In this life, we are forced to make decisions on an almost constant basis. Sometimes we operate on auto pilot and in others we ponder the choices before us, exploring every angle of their consequences.
I think the true character of a person can be found in neither. But rather in the instantaneous actions or reactions to a choice made quickly. In the fragile moment before action, the place one’s mind goes reveals a lot about their true intentions, even if they don’t realize it.
In the age of cell phones and Apple watches, an un-returned message can be taken much more harshly than someone not returning the message you left on their answering machine in the 90’s. People are expected to respond, if not immediately.
And why? Because when you think about my a fore mentioned point about those fragile moments before one makes a decision…No response = Non-priority, or at least that is how it is perceived.
I disagree however, I think that is a little dramatic.
I never expect an immediate response from anyone. Do you know how many times I simply turn my ringer off on a Saturday, spend the whole day in the yard, never looking at my phone once?!
I think it is important to detach sometimes and I know that I personally need that or I would lose my mind!
Now if you have had no response from several texts, than chances are you are being conveniently disregarded.
And let me tell you from experience, it’s most likely your own fault. I like to think I have always been the loyal friend everyone can count on. Even those who have wronged me end up forgiven and I fall back in line again for their torture.
Then one day I realized that maybe it was time to start setting higher expectations.
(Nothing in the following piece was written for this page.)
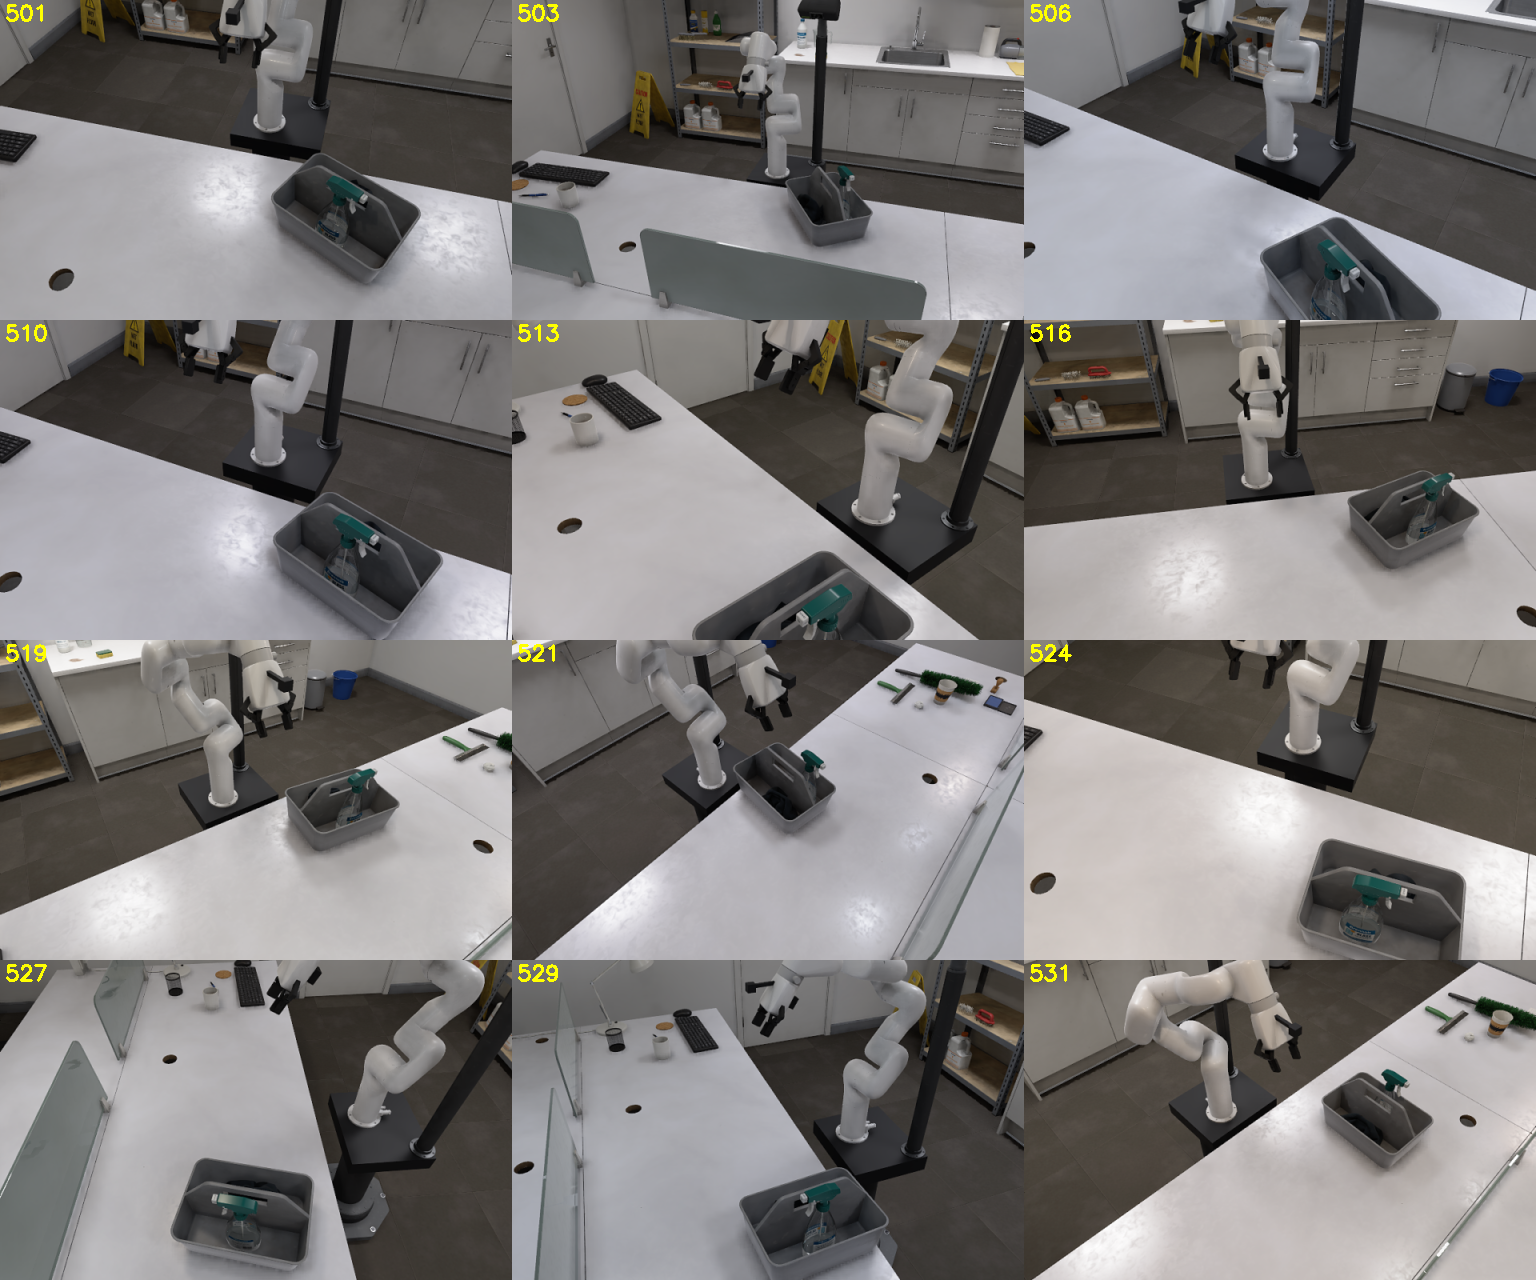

Not just for my friends and family, but for myself. I always said I wanted someone who would fight for me, but maybe the reason no one ever does is because I never give them a reason to think I’d ever go away.
If I want to be treated like someone with value, than I had better start learning to value myself.
Ever since my mother left the first time, I have had this overwhelming feeling that I was unlovable, that there was no point in revealing my true self to anyone, because in the end they all just go away, so what was the point?…Dark I know.
It became the main story I told myself for years and years. There was always going to be something wrong with me, some deal breaker that would make anyone I tried to love end up leaving me in the end.
As time moved on, various relationships and friendships continued to validate this idea that in the end I was destined to walk among the strange. Fitting into the world, my armor, as I struggled to make it through the dim normalcy of the every day.
I think it’s time I put down the armor…or at least try a little harder to shed a few layers 🙂
I need to be done apologizing for being myself, for needing my space, or for taking the time I need to heal over whatever, whenever. It has been my experience that keeping up this charade, the appearance of togetherness is debilitating.
Sure my crazy antics may scare people away and my sense of humor my be a bit rooted in the gutter, but let’s be honest, I’m a rare breed and rare breeds seldom travel in herds.
Call it an acquired taste, I’m not for everyone!
So I guess what I am saying is, the next time you are conveniently disregarded, don’t think about it as a disappointment, but rather the universe giving you direction. If you think about it, it could be a real time saver to pay attention to signs like these.
If I were to spend more time noticing what was right in front of me (or not in front of me), I’d waste a lot less time focusing where I shouldn’t be.
I have been paying attention to the moments I have just before deciding to do something and it has been quite revealing.
And well, I won’t bore you with the details, but let’s just say at the root of it all…I want what I want and I want it yesterday.
It’s a little hard to admit, but it’s the truth and it has been eye opening.
I will literally find myself making a decision that I know will bring me pain later, simply because I want the instantly gratifying feeling of disillusionment, even if just for a moment.
Perhaps it is the flaw in my code. The deep rooted comfort I seem to find in pain.